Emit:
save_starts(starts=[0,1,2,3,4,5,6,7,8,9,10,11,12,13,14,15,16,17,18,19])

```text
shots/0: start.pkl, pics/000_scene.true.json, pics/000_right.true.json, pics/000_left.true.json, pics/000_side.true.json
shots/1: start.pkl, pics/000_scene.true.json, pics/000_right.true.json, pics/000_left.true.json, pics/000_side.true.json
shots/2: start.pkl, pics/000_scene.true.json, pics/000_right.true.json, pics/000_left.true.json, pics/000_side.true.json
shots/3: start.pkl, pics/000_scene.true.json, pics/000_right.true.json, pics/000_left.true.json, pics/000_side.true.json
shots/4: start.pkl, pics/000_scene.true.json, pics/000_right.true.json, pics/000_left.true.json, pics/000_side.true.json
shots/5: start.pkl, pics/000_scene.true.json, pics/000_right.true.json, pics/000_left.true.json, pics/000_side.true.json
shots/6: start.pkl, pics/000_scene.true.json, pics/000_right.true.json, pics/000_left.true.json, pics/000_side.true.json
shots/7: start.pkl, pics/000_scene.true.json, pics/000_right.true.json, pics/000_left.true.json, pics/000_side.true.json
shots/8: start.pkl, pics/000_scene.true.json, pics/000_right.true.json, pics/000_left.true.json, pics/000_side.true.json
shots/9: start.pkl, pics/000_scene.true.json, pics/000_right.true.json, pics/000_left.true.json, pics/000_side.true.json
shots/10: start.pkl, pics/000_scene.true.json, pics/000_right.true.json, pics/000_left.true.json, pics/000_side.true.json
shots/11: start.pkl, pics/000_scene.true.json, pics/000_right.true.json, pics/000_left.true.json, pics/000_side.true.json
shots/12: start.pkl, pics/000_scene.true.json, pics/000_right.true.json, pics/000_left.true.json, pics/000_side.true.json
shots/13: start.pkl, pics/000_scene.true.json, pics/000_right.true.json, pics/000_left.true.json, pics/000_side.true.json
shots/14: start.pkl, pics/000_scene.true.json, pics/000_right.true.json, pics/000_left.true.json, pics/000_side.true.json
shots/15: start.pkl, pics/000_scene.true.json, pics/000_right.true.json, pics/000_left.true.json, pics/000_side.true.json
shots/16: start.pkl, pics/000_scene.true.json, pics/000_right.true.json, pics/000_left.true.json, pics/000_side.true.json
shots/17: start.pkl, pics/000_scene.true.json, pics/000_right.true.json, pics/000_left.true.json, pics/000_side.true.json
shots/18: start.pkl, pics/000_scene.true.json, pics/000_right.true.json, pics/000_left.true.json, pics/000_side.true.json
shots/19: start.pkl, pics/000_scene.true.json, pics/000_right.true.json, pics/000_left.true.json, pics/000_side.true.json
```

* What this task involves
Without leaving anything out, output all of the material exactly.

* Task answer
Emit:
save_starts(starts=[0,1,2,3,4,5,6,7,8,9,10,11,12,13,14,15,16,17,18,19])

```text
shots/0: start.pkl, pics/000_scene.true.json, pics/000_right.true.json, pics/000_left.true.json, pics/000_side.true.json
shots/1: start.pkl, pics/000_scene.true.json, pics/000_right.true.json, pics/000_left.true.json, pics/000_side.true.json
shots/2: start.pkl, pics/000_scene.true.json, pics/000_right.true.json, pics/000_left.true.json, pics/000_side.true.json
shots/3: start.pkl, pics/000_scene.true.json, pics/000_right.true.json, pics/000_left.true.json, pics/000_side.true.json
shots/4: start.pkl, pics/000_scene.true.json, pics/000_right.true.json, pics/000_left.true.json, pics/000_side.true.json
shots/5: start.pkl, pics/000_scene.true.json, pics/000_right.true.json, pics/000_left.true.json, pics/000_side.true.json
shots/6: start.pkl, pics/000_scene.true.json, pics/000_right.true.json, pics/000_left.true.json, pics/000_side.true.json
shots/7: start.pkl, pics/000_scene.true.json, pics/000_right.true.json, pics/000_left.true.json, pics/000_side.true.json
shots/8: start.pkl, pics/000_scene.true.json, pics/000_right.true.json, pics/000_left.true.json, pics/000_side.true.json
shots/9: start.pkl, pics/000_scene.true.json, pics/000_right.true.json, pics/000_left.true.json, pics/000_side.true.json
shots/10: start.pkl, pics/000_scene.true.json, pics/000_right.true.json, pics/000_left.true.json, pics/000_side.true.json
shots/11: start.pkl, pics/000_scene.true.json, pics/000_right.true.json, pics/000_left.true.json, pics/000_side.true.json
shots/12: start.pkl, pics/000_scene.true.json, pics/000_right.true.json, pics/000_left.true.json, pics/000_side.true.json
shots/13: start.pkl, pics/000_scene.true.json, pics/000_right.true.json, pics/000_left.true.json, pics/000_side.true.json
shots/14: start.pkl, pics/000_scene.true.json, pics/000_right.true.json, pics/000_left.true.json, pics/000_side.true.json
shots/15: start.pkl, pics/000_scene.true.json, pics/000_right.true.json, pics/000_left.true.json, pics/000_side.true.json
shots/16: start.pkl, pics/000_scene.true.json, pics/000_right.true.json, pics/000_left.true.json, pics/000_side.true.json
shots/17: start.pkl, pics/000_scene.true.json, pics/000_right.true.json, pics/000_left.true.json, pics/000_side.true.json
shots/18: start.pkl, pics/000_scene.true.json, pics/000_right.true.json, pics/000_left.true.json, pics/000_side.true.json
shots/19: start.pkl, pics/000_scene.true.json, pics/000_right.true.json, pics/000_left.true.json, pics/000_side.true.json
```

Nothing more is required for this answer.